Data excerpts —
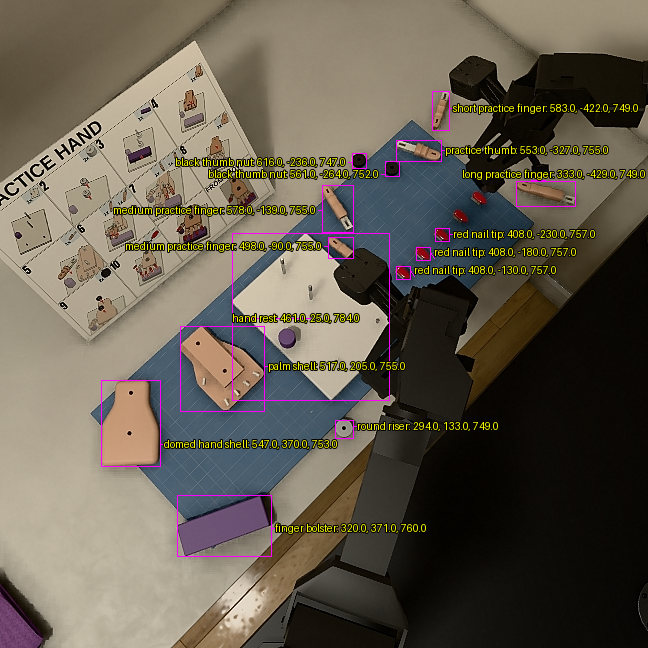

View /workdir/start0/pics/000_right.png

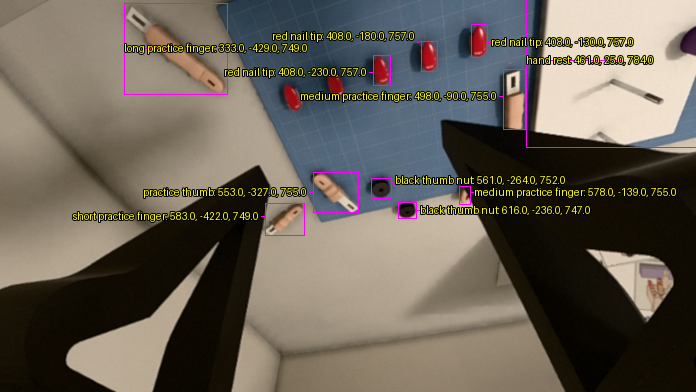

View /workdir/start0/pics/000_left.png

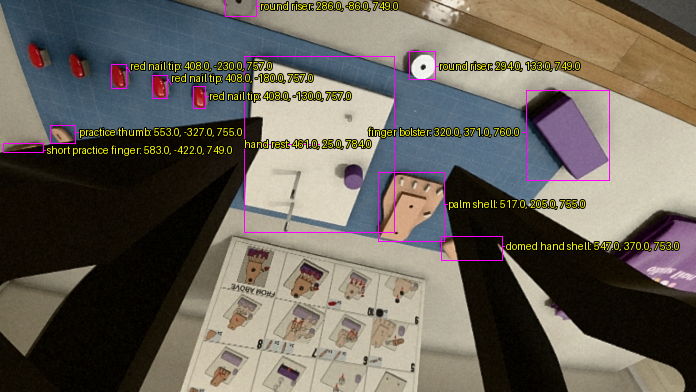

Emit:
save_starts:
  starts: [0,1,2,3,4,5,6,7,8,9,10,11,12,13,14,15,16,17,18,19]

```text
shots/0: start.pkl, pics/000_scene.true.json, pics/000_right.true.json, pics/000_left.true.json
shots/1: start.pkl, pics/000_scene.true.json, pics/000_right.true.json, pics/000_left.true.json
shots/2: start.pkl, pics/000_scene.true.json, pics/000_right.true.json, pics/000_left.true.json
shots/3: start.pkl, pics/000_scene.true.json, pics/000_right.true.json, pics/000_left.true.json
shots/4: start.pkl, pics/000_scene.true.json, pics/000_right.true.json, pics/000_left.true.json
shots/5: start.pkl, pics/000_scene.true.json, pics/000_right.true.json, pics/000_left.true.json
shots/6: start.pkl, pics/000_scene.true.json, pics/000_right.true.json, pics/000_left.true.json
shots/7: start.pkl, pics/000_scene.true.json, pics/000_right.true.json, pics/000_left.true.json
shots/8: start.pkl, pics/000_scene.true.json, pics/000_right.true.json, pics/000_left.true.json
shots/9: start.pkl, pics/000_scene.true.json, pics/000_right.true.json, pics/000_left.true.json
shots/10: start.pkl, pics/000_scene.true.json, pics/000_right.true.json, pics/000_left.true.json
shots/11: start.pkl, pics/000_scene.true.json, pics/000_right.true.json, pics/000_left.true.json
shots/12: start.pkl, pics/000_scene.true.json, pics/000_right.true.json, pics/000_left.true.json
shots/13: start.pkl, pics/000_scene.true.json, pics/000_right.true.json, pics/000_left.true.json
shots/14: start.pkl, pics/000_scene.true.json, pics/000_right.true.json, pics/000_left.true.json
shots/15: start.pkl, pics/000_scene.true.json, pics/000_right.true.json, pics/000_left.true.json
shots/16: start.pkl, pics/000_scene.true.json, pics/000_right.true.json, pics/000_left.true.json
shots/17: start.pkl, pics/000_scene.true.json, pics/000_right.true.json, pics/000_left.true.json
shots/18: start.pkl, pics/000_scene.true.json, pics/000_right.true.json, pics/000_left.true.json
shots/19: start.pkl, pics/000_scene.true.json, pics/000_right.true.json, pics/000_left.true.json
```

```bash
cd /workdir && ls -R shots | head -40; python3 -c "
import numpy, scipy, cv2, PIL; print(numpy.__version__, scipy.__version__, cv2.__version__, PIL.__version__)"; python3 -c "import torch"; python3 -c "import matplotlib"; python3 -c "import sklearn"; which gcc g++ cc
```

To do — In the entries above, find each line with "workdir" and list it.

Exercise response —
View /workdir/start0/pics/000_right.png
View /workdir/start0/pics/000_left.png
cd /workdir && ls -R shots | head -40; python3 -c "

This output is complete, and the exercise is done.